Partie 1 : les compétences de la pj en cas de flagrance et en ca de


l’enquête préliminaire

Ch1 : En cas de flagrance délit

Ch2 : En cas de l’enquête préliminaire

Partie 2 : la responsabilité de la pj entre contrôle et sanction

Ch1 : le rôle du parquet général et de la chambre correctionnelle

Ch2 : le contrôle administratif


Introduction :
Il est classique de définir la police judiciaire par opposition à la police administrative, celle-ci est
placée sous le contrôle de l’autorité administrative et joue surtout un rôle préventif, en ce sens que
son action intervient généralement avant la commission des infractions (rondes nocturnes). Quand à
la police judiciaire, elle remplit plutôt une fonction répressive, dans la mesure où son action
intervient en général après la commission d’une infraction. Pour constater cette infraction, réunir des
éléments de preuve pour mener l’enquête.

Art 16 et 17 du CPP. La police judiciaire est exercée sous la direction du procureur du roi et sous la
surveillance du procureur général et sous le contrôle de la chambre correctionnelle de ladite cour.
Les officiers de police judiciaire (art 19 CPP) : procureur général du roi, procureur du roi et leurs
substituts et le juge d’instruction. Les officiers de police judiciaires. Les OPJ chargés des mineurs. Les
agents de police judiciaire ainsi que certains fonctionnaires auxquels la loi confère cette qualité.

L’art 20 donne la liste des personnes ayant cette qualité : Directeur général de la sûreté nationale, les
préfets de police, les contrôleurs généraux de police, les commissaires de police, les officiers de
police et le directeur général de l’administration de la surveillance du territoire national, les officiers
de la gendarmerie royale, les pachas et les caïds, les inspecteurs de la police après 3ans d’exercice et
les gendarmes ayant 3ans d’ancienneté.

Les attributions de la police judiciaire : Art 18. La PJ a pour mission générale : de rechercher les
infractions, de les constater, d’en rassembler les preuves, d’en identifier les auteurs, de présenter
ceux-ci à la justice. Elle est soumise à certaines obligations : recevoir les plaintes et dénonciations,
porter à la connaissance du procureur du roi les infractions qui lui paraissent avoir été commises afin
de lui permettre de mettre en mouvement l’action publique et observer le secret de l’enquête.

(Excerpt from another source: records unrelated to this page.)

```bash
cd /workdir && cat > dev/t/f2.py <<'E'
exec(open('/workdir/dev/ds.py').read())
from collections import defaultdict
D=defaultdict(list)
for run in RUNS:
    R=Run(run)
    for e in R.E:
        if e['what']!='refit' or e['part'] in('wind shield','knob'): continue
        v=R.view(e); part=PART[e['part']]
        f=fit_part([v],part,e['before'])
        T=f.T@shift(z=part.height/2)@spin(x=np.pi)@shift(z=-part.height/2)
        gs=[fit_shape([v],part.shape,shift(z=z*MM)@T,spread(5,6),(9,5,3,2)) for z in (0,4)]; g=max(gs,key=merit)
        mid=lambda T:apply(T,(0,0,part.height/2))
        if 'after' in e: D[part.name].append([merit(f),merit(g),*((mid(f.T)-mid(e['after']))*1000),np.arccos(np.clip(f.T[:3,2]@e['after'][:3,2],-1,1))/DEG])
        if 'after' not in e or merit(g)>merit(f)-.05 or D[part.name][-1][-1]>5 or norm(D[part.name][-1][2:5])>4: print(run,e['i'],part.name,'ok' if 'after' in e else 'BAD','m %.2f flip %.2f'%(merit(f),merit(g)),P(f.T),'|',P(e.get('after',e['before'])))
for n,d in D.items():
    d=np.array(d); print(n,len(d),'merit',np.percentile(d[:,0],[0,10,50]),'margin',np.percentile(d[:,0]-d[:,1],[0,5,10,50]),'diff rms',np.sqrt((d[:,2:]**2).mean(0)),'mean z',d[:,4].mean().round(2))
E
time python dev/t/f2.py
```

Partie 1 : les compétences de la police judiciaire en cas de flagrance


et en cas de l’enquête préliminaire :
Chapitre 1 : en cas de flagrance :

L’enquête de flagrance est régie par l’article 56 et suivant du CPP qui d’un coté définissent la notion
de flagrance et de l’autre réglementent les opérations pouvant être menées au cours de l’enquête.
Quant à la notion de flagrance, elle englobe en gros 3 situations relativement éloignées les unes des
autres, mais elles se rapportent à la même notion.

- En 1 er lieu, il y a l’infraction flagrante proprement dite, c’est à dire celle qui est entrain de se
commettre ou qui vient tout juste de se commettre. –

En 2ème lieu, il y a l’infraction réputée flagrante c’est à dire celle dont l’auteur supposé est poursuivi
par une clameur publique ou bien lorsqu’il est porteur d’objets ou d’indices qui laissent supposer sa
participation à l’infraction.

En 3ème lieu, il y a l’infraction assimilée à l’infraction flagrante qui n’en est pas en réalité, puisqu’il
s’agit d’une infraction quelconque commise dans une maison dont le propriétaire requiert
l’intervention du parquet ou d’un officier de police judiciaire pour la constater. Cette précision
apportée par l’article 56 élargit donc considérablement le concept de l’infraction flagrante et c’est la
raison pour laquelle elle a fait l’objet de nombreuses critiques de la part de la doctrine qui y voit une
extension abusive du champ d’application de la procédure sommaire prévue pour le jugement des
infractions flagrantes

Quoiqu’il en soit, lorsque l’infraction est flagrante au sens large du terme, la police judiciaire
accomplit un certain nombre d’actes énumérés aux articles 59 à 78 du code qui sont les suivants :

1- le transport sur les lieux (Article 59 et 60 du CPP)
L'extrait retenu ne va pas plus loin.